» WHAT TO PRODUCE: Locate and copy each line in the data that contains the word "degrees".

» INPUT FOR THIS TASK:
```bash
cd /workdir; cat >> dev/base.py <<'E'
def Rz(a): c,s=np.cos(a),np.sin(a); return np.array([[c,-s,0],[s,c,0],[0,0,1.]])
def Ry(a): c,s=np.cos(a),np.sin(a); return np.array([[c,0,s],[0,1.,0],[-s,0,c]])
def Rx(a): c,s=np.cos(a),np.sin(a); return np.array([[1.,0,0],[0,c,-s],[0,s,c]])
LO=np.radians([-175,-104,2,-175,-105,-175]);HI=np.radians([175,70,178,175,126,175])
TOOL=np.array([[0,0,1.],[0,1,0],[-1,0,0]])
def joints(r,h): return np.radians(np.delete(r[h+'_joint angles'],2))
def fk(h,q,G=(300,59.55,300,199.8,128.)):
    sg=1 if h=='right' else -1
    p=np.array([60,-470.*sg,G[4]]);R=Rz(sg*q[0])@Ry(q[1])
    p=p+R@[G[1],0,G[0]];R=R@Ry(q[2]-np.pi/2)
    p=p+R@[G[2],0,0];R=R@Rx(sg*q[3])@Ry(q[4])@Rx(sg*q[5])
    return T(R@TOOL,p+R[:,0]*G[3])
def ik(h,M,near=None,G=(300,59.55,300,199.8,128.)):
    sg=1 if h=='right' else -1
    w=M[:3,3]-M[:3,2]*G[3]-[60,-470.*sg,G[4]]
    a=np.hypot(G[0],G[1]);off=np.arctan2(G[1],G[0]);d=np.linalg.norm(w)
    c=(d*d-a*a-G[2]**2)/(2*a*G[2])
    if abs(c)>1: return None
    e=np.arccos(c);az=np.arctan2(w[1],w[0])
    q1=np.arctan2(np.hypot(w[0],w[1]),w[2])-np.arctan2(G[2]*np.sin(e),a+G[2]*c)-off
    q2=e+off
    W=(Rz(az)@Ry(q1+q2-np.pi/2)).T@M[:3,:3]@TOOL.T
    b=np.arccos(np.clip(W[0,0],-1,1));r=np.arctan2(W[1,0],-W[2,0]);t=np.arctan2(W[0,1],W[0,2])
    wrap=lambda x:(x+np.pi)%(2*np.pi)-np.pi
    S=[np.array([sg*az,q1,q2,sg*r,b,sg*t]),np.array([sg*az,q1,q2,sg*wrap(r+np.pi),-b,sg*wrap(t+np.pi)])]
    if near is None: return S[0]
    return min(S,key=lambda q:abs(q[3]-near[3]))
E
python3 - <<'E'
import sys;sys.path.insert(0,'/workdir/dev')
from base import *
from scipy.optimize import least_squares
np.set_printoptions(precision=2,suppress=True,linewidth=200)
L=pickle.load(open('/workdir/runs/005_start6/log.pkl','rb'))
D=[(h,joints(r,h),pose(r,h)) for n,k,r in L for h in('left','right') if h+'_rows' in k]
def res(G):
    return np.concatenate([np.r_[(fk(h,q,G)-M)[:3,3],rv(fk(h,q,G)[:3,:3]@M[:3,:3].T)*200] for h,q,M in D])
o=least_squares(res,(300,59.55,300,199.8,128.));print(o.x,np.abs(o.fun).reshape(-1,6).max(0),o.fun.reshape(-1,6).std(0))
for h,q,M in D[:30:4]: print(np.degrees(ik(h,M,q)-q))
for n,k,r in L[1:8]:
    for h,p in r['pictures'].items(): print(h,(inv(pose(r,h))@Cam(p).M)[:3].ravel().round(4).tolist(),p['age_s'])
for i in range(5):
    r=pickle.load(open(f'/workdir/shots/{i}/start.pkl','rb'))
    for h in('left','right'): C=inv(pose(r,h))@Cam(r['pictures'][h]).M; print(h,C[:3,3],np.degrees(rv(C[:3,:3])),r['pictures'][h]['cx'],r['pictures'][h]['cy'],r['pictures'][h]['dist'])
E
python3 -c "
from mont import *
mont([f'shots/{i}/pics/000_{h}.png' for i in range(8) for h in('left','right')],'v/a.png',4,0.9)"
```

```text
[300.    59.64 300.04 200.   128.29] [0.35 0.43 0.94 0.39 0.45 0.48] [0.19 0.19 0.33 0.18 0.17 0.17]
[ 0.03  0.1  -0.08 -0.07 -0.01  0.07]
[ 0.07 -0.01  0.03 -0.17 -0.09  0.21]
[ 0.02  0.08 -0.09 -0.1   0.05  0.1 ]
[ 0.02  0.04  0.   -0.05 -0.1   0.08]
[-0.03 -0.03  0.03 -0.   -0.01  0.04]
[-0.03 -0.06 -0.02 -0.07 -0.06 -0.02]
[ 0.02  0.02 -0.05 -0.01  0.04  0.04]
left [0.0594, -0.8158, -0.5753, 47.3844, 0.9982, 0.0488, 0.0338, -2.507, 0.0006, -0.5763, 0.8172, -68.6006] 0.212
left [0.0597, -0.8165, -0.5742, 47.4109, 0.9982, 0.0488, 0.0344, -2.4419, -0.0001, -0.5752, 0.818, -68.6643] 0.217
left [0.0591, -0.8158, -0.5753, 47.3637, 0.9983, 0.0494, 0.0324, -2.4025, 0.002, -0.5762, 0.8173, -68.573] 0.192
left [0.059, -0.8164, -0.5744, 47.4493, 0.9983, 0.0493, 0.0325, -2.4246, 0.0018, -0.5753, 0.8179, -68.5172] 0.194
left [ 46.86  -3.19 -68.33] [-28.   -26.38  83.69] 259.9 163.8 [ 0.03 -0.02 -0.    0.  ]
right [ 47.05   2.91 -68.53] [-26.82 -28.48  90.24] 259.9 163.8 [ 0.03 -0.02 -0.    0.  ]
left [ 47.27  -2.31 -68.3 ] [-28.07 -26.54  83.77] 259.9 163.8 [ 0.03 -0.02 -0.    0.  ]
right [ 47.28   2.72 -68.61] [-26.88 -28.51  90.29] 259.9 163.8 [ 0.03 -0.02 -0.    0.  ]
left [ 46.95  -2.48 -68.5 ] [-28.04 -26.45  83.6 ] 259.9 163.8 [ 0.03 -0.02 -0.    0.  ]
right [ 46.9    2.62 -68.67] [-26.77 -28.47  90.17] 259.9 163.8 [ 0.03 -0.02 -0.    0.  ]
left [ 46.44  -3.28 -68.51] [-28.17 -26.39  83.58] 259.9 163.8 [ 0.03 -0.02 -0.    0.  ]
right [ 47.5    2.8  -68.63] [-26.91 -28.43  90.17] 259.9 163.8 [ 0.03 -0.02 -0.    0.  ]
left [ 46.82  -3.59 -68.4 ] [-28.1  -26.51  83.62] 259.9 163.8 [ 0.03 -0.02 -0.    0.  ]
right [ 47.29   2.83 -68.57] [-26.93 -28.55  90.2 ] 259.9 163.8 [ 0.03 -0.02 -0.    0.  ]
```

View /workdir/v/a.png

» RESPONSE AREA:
for h,q,M in D[:30:4]: print(np.degrees(ik(h,M,q)-q))
    for h in('left','right'): C=inv(pose(r,h))@Cam(r['pictures'][h]).M; print(h,C[:3,3],np.degrees(rv(C[:3,:3])),r['pictures'][h]['cx'],r['pictures'][h]['cy'],r['pictures'][h]['dist'])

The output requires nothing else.